Our culture has become such that toiling on foreign soil is preferred over doing the same here. A person’s stories of travel, whether by choice or not, are seen as marks of prestige, of wealth and power–harkening to the days when lahures started enlisting in the British/Indian armies. When people talk about people who are abroad, there is nothing but admiration in their voice, the kind of admiration that brings feelings of inferiority in the ones listening, the kind that gently presses the listeners to plan their own exit.

“Yeha basera kaam chhaina,” is a refrain one hears over and over again, and once one hears it enough times from enough number of people, it starts to feel true. Photos of friends, cousins, neighbours’ children or acquaintances in front of the Petronas Twin Towers then become objects of envy. Migration scholars and researchers are yet to study the trend of urban youths migrating to the Gulf countries and Malaysia for work. But they and people like Pushpa do not want to say outright that peer pressure or the culture of migration is one of the factors driving youths abroad. That narrative gives a negative spin to a phenomenon that is as old as human history. Instead, they call it the ‘demonstration effect’. People like Pushpa (when I met him a month ago in a small room in Dhalkho, there were four other men with experiences similar to his) point at the dwindling opportunities, perceived or real, here in the country.

They have all seen what people can achieve here with the money they make abroad. As a friend once said, “As long as there is someone abroad sending back money, life here is prettier. You don’t have to, for example, worry about falling ill and not having money for treatment.” Pushpa makes over Rs 130,000 a month in Dubai. He does not want to disclose exactly how much of this money he saves, but he says he does put away some–because the reasons he could not save here in Nepal do not exist there in Dubai.

“You have friends here, whom you meet every single day and have beer with.

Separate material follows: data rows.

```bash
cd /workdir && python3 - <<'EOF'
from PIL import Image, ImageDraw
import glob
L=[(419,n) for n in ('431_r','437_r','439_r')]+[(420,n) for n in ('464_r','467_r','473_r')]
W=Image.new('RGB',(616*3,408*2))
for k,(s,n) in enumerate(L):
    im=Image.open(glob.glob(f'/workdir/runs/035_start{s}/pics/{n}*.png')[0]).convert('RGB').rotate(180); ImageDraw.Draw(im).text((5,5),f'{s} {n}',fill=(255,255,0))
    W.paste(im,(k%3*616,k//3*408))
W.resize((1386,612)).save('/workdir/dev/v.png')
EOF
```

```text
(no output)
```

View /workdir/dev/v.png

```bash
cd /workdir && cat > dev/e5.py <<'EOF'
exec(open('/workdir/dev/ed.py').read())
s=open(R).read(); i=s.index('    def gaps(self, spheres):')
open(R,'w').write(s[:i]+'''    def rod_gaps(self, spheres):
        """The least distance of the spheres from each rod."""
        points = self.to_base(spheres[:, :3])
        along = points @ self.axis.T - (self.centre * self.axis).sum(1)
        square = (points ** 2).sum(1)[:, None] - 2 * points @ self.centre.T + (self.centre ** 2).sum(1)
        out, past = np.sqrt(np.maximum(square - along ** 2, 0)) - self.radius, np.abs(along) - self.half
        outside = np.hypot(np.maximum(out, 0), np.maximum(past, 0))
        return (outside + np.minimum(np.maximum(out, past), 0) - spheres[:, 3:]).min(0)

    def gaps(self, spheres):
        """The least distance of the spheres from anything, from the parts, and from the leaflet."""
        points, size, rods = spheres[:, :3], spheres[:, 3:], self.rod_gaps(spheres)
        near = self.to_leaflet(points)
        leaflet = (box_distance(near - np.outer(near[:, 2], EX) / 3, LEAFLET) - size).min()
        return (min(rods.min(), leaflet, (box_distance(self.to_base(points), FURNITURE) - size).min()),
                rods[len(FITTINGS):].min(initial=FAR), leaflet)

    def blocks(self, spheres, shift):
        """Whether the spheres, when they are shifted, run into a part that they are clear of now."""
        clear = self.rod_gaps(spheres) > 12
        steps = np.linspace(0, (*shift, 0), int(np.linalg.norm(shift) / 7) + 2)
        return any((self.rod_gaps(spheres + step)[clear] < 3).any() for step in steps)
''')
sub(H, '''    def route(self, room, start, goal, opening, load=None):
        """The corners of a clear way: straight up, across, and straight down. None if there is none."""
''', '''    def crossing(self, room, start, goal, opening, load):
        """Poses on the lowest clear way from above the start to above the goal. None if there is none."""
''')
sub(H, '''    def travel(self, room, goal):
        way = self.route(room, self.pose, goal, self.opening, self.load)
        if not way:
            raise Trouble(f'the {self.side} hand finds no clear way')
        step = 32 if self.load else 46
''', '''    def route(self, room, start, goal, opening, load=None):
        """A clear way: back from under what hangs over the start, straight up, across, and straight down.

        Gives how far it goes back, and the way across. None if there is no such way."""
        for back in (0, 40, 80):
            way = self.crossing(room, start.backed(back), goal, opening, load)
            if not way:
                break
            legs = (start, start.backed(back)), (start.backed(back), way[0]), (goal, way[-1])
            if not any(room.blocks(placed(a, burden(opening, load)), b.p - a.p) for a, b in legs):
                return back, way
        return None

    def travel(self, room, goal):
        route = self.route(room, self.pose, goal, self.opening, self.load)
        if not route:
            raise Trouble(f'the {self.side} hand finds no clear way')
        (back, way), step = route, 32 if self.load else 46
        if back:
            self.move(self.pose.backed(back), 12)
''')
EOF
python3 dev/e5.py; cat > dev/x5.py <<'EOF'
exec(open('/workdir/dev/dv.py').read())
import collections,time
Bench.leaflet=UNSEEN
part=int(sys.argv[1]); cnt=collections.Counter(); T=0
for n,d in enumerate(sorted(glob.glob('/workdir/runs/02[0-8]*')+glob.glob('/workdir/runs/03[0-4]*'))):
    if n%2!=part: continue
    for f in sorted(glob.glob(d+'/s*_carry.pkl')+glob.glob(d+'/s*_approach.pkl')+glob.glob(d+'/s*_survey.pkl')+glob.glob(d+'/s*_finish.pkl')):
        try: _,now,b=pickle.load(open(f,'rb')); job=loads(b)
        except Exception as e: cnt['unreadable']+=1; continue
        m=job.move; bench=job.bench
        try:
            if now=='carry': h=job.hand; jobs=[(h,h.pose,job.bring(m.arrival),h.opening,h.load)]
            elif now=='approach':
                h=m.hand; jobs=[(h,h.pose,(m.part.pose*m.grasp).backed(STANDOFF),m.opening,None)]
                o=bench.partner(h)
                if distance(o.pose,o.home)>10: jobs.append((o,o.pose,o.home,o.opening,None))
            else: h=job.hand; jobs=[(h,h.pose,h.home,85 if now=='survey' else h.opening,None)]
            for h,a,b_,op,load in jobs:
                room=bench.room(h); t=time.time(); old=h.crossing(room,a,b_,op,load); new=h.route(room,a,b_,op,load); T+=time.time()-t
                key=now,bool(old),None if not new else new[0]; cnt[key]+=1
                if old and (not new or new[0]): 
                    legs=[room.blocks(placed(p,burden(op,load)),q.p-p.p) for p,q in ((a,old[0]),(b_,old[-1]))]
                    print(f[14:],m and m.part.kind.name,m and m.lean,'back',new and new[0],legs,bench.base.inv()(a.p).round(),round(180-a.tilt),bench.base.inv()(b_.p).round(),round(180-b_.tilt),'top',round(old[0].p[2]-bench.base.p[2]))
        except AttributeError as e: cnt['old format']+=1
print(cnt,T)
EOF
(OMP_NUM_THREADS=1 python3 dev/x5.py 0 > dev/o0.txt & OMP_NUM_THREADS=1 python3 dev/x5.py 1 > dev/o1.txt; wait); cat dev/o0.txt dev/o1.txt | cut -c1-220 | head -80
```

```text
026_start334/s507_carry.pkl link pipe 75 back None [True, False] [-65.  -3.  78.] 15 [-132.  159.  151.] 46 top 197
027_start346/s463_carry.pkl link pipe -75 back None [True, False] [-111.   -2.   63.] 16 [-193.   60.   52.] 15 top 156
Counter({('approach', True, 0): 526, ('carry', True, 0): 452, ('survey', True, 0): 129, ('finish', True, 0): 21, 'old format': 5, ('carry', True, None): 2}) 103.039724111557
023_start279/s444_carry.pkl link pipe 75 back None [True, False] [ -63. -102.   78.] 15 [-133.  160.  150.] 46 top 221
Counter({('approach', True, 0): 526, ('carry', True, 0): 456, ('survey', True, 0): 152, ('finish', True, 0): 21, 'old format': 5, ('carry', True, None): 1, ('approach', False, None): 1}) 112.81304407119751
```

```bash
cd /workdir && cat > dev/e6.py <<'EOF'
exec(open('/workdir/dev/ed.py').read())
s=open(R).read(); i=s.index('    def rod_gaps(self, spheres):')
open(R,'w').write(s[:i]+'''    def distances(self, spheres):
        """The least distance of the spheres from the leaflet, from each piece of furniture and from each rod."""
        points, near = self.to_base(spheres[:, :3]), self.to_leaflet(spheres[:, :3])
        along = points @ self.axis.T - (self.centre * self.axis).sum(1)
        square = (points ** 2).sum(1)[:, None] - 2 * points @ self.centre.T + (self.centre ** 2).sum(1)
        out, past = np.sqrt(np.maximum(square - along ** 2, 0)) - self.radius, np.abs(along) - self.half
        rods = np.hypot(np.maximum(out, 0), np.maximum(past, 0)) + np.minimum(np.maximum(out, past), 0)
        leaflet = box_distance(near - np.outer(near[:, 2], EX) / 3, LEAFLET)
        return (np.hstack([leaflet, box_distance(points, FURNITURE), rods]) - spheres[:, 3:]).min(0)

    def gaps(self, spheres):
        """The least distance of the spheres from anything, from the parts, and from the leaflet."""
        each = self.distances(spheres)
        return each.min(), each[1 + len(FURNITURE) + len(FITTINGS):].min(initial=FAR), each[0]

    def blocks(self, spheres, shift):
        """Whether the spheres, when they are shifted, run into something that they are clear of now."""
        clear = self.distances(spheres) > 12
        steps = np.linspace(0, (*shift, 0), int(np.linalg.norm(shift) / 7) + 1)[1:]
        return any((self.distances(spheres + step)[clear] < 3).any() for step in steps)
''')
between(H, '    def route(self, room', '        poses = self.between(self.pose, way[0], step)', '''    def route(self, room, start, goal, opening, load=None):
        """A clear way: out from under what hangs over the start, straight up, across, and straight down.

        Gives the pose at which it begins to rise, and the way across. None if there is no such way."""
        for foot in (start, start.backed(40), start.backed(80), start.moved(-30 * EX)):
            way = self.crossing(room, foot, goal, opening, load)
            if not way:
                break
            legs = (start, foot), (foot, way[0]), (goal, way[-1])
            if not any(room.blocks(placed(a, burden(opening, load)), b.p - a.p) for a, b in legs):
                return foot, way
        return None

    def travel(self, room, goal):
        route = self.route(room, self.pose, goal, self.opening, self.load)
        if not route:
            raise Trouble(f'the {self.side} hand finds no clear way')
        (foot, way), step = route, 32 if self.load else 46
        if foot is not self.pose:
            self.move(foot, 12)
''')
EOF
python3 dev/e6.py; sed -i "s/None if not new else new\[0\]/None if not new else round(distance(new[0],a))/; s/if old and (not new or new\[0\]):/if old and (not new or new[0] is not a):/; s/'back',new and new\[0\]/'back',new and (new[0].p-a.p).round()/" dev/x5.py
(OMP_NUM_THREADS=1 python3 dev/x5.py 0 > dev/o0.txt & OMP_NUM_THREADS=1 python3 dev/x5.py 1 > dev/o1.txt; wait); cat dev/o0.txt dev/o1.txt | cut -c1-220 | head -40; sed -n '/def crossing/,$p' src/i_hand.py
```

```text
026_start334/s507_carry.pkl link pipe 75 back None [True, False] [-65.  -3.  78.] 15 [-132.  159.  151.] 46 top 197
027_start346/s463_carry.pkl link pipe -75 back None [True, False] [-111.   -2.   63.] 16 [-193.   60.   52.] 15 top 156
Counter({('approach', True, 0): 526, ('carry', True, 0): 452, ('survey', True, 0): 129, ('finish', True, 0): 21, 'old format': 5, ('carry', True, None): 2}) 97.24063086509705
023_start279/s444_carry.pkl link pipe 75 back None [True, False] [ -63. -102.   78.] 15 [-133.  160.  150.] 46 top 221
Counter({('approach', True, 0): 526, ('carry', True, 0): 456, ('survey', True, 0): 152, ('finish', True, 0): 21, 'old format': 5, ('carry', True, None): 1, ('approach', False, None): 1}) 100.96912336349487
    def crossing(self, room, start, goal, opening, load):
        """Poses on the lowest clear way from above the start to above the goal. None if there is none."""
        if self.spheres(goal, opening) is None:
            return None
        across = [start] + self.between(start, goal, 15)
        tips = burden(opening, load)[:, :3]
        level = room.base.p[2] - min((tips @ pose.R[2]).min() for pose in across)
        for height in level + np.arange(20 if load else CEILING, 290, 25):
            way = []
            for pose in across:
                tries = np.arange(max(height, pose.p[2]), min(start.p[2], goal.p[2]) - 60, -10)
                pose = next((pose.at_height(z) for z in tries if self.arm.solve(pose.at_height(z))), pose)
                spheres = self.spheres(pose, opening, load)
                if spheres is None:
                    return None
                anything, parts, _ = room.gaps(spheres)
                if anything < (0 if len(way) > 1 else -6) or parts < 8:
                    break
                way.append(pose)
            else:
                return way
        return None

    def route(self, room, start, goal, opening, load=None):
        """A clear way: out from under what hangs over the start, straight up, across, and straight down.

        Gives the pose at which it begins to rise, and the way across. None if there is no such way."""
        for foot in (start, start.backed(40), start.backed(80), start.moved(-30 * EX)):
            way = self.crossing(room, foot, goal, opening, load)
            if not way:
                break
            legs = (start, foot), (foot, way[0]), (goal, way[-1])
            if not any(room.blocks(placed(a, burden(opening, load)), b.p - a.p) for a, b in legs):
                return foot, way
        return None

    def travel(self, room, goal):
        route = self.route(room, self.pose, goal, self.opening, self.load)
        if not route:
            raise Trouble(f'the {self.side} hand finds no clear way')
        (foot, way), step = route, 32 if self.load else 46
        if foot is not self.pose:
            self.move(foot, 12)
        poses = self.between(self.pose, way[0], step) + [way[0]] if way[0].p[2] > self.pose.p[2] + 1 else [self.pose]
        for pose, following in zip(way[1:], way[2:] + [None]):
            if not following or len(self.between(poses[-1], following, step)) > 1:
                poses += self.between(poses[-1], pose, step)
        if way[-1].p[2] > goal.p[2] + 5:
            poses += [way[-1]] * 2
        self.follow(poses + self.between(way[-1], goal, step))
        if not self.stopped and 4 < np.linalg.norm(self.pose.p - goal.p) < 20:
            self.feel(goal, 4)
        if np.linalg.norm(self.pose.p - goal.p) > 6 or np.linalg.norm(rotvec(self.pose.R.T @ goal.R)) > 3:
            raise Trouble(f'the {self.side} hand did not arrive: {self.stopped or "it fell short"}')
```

There, as long as you remain a teetotaller, you save.” His younger brother, Sunil, who had spent a year in Qatar, agrees with him on this. As Pushpa flips through the pictures saved on his mobile phone, he shows me photos of himself in front of a rack of personal care products he stacked in a supermarket. He says life in Dubai is much better than the one he lived here. When one hears harrowing stories of migrant labourers exploited at the hands of agents and employers alike, statements like his sound exaggerated. But Amina Maharjan, a Livelihood Specialist (Migration) at ICIMOD, says that educated migrants like Pushpa have better career prospects abroad.

“Their education and knowledge of English helps,” says Maharjan. “As does the motivation to do anything to stay afloat,” says Sunil. He is planning to soon migrate to Denmark and join his wife, who is studying hotel management there. “I wouldn’t do my own dishes here in Nepal, but there if I have to, I will become a DJ. Not a disc jockey, but the kind who washes dishes in restaurants,” he laughs, revealing unintentionally how strong the dream of leaving is.